その後も、『週刊女性』は高島さん夫妻の取材を続けていた。
昨年10月ごろには、高島さん宅に救急車が駆けつける事態もあったという。
「何度か救急車が来て、高島さんが緊急入院していたこともあったそうです。でも、数日すると自宅に戻られていましたね。普段はヘルパーさんが大人用の紙オムツを持ってきたり、介護用ユニットバスが搬入されたりしています」(別の近所の住民)
高島さん同様、寿美も今はかなり衰弱しているのかもしれない─。だが、政伸は直撃取材にこんな話もしていた。
「仕事の合間を縫って、時間があるときは実家を訪問しています。子どもも連れていくようにしているんです」
'15年、政伸は14歳年下の一般女性と再婚し、'17年8月に男児を授かっている。
「やっぱり孫の顔を見るとより一層、元気になってくれますよ!」
高島さん夫妻は、初孫誕生の喜びを近しい人にも伝えていた。
「お孫さんが生まれて、お祝いで高島さん宅を訪れたら、“ありがとう。うれしい”と、本当にいい笑顔でした。今もその顔が頭から離れません」
政伸は、息子が生まれた直後に出演したテレビ番組で、初孫を両親に初めて会わせたときのことを話していた。
「寿美さんは涙を流して喜んだそうです。
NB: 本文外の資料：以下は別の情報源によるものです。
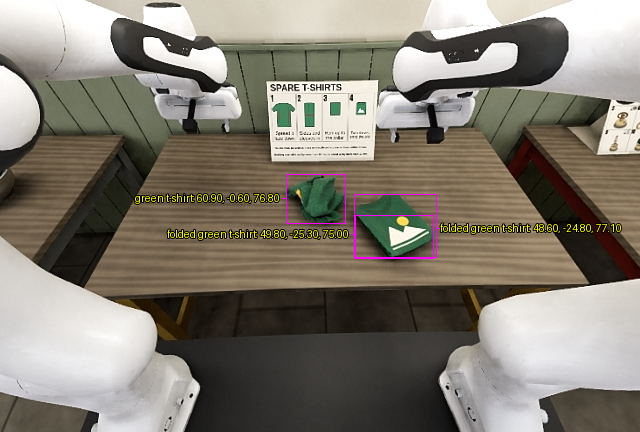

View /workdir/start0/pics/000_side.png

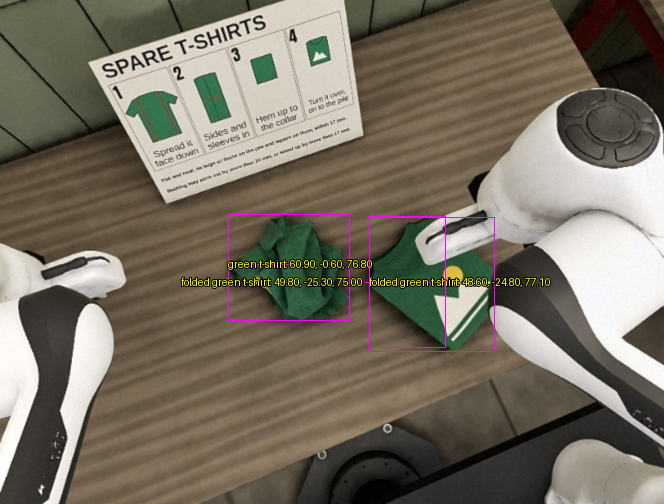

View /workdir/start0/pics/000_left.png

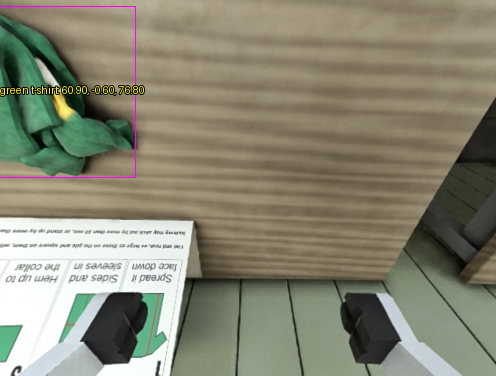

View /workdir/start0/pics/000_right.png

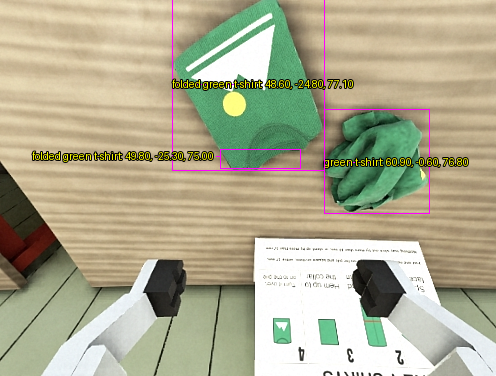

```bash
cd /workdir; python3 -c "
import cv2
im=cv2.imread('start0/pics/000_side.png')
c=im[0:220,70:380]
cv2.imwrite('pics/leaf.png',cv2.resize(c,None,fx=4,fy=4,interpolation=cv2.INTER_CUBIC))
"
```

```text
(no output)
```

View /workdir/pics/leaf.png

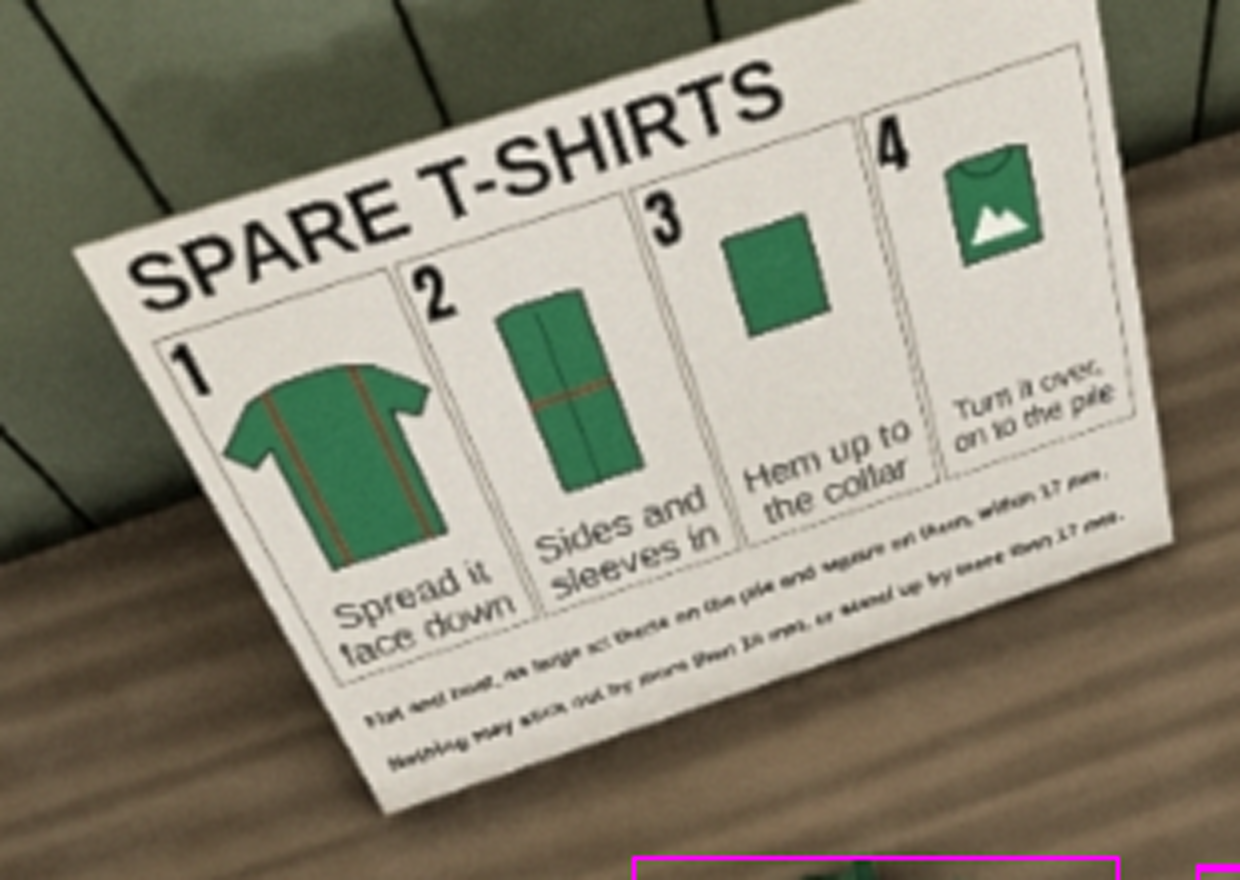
忠夫さんも、とにかくうれしそうに“この子は必ずスーパースターになる!”と太鼓判を押してくれたんだとか」(テレビ局制作スタッフ)
芸能レポーターの石川敏男さんも、こう話す。
「兄の政宏くんが芸能界に入るとき、雑誌の撮影には高島さんが最初から最後までくっついてきて(笑)。息子が芸能界入りすることがよっぽどうれしかったんだと思いますよ。だから、お孫さんにだって、芸能界の道を進んでほしいと思っていたはず」
父から息子、そして孫へ。脈々と受け継がれるスターの遺伝子─。高島ファミリーの第二幕も、華やかになっていきそうだ。